Sylvester “Sonny” Jackson: My poems just come into my mind, they came one by one, only “Where do I stand” came from something that happened in my life.

 

R/C: Can you talk about the relationship between writing and healing in your life?

SJ: My writing is my healing, it's my unspoken language.

 

R/C: How has your concept of time changed over the different periods of your life?

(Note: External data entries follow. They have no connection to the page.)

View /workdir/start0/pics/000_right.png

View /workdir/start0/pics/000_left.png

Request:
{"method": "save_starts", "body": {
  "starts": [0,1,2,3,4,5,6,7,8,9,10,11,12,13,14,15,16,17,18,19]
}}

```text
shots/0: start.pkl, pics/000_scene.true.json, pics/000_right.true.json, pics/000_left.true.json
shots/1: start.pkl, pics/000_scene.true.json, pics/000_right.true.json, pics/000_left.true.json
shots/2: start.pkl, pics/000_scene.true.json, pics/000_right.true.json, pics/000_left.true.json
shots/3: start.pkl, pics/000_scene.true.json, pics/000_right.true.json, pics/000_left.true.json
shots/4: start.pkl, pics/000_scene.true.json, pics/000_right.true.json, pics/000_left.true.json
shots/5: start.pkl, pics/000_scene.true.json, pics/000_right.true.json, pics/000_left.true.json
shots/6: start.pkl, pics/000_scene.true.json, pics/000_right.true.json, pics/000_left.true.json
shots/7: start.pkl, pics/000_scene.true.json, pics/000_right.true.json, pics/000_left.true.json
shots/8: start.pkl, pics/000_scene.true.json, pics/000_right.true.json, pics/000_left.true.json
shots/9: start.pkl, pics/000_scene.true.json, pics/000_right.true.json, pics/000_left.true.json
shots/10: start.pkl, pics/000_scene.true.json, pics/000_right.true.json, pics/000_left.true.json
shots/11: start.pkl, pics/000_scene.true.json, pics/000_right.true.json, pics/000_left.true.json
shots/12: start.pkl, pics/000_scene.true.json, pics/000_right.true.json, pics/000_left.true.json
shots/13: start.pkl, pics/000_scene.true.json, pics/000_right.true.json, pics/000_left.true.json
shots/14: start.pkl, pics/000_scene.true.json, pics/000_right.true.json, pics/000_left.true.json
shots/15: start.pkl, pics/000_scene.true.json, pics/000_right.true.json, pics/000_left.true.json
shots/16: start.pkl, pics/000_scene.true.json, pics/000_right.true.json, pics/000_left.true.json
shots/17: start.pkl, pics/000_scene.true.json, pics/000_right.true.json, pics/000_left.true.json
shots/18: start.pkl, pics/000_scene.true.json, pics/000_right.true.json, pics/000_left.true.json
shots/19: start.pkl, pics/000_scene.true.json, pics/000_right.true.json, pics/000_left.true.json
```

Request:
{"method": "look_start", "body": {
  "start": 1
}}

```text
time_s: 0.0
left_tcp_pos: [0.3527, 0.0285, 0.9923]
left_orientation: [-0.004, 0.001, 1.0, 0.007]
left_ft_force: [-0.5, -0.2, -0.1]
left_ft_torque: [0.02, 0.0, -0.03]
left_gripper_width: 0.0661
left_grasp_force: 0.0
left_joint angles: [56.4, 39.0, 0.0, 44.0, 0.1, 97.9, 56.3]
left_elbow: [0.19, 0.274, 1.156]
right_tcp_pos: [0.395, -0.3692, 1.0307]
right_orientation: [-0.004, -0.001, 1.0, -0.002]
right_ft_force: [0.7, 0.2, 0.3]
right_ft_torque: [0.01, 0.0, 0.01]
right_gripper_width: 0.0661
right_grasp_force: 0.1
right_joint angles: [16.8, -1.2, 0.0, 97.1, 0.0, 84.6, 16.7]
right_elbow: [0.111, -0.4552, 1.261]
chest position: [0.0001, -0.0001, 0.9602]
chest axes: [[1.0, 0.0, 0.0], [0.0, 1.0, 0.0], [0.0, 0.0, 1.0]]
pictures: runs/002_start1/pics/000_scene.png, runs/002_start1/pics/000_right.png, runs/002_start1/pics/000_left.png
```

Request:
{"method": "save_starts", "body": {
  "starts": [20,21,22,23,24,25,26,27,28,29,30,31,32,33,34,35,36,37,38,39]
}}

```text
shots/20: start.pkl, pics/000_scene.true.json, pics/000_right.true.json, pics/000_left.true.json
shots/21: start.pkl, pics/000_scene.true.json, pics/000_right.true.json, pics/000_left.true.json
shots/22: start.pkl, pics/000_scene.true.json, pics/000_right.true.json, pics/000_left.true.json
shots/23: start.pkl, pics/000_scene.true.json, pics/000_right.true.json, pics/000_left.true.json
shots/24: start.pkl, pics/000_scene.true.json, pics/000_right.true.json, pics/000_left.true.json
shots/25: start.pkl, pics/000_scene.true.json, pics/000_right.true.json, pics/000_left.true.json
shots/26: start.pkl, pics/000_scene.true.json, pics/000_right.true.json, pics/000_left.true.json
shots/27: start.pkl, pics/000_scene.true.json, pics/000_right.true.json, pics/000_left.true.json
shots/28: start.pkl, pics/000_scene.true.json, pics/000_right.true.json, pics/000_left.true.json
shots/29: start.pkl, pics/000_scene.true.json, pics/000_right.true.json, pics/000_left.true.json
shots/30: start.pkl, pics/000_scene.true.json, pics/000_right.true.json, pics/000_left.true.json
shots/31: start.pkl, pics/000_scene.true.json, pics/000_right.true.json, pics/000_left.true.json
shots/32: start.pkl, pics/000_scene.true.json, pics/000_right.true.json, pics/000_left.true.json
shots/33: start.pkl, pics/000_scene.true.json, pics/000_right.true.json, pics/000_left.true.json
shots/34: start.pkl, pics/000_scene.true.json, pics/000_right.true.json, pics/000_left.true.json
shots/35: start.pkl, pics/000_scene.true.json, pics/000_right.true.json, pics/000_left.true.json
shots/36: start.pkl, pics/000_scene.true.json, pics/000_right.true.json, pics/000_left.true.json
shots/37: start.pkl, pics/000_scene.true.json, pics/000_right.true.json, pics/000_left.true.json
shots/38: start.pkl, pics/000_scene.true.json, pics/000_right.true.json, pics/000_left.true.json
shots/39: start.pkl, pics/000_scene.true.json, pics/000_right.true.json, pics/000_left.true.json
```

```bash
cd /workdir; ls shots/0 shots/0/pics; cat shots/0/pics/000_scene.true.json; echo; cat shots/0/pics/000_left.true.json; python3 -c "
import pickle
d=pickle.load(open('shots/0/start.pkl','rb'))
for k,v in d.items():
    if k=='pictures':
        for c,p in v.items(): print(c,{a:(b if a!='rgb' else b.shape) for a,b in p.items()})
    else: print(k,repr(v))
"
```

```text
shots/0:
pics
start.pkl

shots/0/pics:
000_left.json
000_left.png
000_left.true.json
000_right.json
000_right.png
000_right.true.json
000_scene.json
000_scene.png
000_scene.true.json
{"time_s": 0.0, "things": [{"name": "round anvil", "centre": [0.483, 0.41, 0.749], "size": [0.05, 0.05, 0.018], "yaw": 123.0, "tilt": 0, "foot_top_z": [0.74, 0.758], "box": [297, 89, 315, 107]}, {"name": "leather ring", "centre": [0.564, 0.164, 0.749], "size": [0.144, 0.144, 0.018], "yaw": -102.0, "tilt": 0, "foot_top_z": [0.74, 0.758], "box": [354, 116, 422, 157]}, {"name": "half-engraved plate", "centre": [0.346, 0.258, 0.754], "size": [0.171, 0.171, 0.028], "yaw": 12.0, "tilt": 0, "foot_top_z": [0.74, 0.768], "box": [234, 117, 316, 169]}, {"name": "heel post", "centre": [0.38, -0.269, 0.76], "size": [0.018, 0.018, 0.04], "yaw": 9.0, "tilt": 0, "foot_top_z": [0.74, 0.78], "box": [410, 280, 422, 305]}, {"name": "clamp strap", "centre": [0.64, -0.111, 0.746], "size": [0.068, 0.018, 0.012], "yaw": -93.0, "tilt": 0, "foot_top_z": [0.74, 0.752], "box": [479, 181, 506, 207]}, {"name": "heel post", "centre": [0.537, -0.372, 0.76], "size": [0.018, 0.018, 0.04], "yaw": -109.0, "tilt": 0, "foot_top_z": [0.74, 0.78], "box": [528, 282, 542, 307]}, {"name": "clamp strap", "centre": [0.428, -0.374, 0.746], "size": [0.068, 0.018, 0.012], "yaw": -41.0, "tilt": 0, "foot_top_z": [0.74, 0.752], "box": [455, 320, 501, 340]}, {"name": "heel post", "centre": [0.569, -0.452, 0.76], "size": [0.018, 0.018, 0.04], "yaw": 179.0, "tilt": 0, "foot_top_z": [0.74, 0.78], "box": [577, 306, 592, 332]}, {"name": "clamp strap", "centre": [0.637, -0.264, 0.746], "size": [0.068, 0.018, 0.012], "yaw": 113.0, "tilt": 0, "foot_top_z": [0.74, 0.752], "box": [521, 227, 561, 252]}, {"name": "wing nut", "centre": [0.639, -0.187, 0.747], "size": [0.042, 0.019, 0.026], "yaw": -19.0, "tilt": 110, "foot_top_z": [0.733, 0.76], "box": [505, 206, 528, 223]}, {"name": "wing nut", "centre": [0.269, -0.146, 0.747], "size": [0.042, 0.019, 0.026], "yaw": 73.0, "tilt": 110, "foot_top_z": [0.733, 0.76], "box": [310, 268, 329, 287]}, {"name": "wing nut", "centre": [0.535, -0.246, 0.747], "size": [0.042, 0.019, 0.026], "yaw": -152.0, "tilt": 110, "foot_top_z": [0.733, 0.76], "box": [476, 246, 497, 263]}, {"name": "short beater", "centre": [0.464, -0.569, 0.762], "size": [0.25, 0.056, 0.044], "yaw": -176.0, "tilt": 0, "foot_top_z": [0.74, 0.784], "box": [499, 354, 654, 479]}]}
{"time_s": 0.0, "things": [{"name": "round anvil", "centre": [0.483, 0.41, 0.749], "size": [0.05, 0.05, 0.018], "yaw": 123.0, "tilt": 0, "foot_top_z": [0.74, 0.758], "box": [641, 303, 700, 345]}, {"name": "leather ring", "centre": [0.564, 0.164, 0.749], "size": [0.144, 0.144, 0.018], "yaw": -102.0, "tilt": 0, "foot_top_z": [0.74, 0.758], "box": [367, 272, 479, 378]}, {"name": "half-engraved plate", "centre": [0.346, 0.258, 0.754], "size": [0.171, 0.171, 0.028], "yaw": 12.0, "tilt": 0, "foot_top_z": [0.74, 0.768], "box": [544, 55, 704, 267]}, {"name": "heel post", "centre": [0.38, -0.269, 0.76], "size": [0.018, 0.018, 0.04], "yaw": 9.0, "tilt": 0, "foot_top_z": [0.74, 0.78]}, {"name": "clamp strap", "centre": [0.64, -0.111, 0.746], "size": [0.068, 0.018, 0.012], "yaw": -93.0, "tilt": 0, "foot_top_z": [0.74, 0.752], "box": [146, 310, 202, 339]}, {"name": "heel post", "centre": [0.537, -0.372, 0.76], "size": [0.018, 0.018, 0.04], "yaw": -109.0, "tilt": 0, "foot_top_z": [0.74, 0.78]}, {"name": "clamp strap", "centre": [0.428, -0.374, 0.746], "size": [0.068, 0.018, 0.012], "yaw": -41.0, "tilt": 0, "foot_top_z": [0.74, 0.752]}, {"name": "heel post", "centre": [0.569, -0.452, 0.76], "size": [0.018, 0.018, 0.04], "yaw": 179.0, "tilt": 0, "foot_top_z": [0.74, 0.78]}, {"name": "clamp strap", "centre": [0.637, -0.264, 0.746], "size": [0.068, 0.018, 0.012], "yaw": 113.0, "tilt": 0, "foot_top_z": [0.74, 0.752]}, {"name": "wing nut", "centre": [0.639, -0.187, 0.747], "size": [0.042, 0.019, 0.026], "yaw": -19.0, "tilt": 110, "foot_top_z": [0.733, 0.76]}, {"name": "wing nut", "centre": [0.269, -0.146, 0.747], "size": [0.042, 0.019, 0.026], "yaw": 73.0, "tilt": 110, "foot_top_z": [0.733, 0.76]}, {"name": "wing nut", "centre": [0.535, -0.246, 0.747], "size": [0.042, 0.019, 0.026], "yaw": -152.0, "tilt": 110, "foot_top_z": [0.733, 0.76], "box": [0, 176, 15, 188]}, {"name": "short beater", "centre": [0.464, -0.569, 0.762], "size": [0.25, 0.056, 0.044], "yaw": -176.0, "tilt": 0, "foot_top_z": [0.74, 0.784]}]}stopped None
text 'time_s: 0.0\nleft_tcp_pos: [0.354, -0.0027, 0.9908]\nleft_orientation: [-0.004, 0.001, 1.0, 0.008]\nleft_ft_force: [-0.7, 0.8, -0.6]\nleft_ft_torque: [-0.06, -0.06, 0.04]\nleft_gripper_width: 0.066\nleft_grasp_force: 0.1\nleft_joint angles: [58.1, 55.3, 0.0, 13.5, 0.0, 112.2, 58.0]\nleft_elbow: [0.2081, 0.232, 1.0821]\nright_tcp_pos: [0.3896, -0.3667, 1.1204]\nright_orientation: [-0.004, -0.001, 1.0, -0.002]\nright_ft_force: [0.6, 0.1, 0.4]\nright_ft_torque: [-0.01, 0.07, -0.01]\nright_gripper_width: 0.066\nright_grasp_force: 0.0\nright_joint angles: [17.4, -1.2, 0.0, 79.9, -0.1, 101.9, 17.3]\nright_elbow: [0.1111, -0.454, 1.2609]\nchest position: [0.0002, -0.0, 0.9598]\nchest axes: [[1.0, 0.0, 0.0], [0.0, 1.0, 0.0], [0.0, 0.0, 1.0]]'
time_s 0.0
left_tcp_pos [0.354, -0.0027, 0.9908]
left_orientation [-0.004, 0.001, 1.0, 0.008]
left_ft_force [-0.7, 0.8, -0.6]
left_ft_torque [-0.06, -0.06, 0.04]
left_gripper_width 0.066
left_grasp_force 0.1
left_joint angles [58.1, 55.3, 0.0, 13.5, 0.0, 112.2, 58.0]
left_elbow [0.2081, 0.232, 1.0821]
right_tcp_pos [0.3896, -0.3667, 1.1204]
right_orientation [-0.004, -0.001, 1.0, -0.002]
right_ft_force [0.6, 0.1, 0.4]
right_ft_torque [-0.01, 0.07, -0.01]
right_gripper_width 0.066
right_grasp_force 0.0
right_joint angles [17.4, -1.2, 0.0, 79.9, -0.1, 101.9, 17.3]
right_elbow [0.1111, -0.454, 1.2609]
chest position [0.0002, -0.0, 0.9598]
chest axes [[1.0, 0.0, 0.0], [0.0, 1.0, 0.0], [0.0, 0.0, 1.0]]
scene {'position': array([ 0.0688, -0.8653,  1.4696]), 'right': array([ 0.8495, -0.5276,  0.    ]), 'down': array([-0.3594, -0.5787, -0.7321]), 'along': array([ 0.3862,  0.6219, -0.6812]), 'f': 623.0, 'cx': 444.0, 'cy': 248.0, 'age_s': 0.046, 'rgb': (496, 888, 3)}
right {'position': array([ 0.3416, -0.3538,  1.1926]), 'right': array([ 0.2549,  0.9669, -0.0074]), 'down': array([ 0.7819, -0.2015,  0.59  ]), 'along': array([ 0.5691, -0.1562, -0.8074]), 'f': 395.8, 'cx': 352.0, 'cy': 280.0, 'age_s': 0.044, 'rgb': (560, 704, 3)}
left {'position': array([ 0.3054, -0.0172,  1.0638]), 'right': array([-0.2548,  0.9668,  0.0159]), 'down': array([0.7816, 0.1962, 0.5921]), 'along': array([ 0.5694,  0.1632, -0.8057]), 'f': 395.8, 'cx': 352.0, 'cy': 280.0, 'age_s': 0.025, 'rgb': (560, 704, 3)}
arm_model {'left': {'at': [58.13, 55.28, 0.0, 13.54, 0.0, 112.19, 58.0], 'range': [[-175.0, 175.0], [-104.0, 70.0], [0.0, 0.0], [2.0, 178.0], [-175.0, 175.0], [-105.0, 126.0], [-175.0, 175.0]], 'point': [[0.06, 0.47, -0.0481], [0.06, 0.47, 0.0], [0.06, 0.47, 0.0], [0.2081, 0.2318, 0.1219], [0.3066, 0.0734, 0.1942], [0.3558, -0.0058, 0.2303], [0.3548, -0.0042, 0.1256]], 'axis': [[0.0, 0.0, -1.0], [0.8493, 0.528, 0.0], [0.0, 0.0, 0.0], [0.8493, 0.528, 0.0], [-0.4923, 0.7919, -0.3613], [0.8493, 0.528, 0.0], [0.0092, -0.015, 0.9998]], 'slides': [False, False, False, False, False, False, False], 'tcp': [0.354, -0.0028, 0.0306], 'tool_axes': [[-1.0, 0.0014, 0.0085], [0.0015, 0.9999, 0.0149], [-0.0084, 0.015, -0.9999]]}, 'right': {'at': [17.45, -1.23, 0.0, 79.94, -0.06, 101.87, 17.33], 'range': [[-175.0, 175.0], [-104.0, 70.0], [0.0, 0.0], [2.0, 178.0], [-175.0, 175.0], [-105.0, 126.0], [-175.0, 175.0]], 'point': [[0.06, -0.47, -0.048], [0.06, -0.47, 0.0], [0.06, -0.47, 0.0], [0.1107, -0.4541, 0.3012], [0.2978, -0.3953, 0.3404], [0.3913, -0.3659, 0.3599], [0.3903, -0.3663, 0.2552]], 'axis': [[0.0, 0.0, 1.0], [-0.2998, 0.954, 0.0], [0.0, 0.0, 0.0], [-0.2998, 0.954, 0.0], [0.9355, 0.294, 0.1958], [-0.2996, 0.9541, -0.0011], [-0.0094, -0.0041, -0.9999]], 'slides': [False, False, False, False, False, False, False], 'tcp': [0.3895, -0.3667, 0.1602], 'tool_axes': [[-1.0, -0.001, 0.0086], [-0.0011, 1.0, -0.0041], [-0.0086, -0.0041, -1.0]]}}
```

SJ: Having cancer and knowing your time is short of course changes your concept of time, you want to do as much as you can before you run out, writing is my way of leaving something behind.

  

R/C: In “Where Do I Stand” you talk about standing alone in the prison yard. Yet we know you did make friends in prison. Did you find this comradery only when you were ready to go home?

SJ: At some point in every place I went I found other people like me I didn't wait long, maybe a couple of weeks at most.

  

R/C: Who is the “you” in “Sunrise and Light”? Did you have a particular person in mind, and did that expand or change as you worked on the poem?

SJ:I don't know who "you" is, that poem just came to me out of the blue.

  

R/C: Is there anything else you want to tell us about your process or experiences, any parting words of wisdom?

SJ: Nothing really more to tell, I think I've said it all.

 

Sylvester “Sonny” Jackson is a writer and retired Marine. As many of you know, Sonny is one of the most important members of our writing workshop for people returning from incarceration.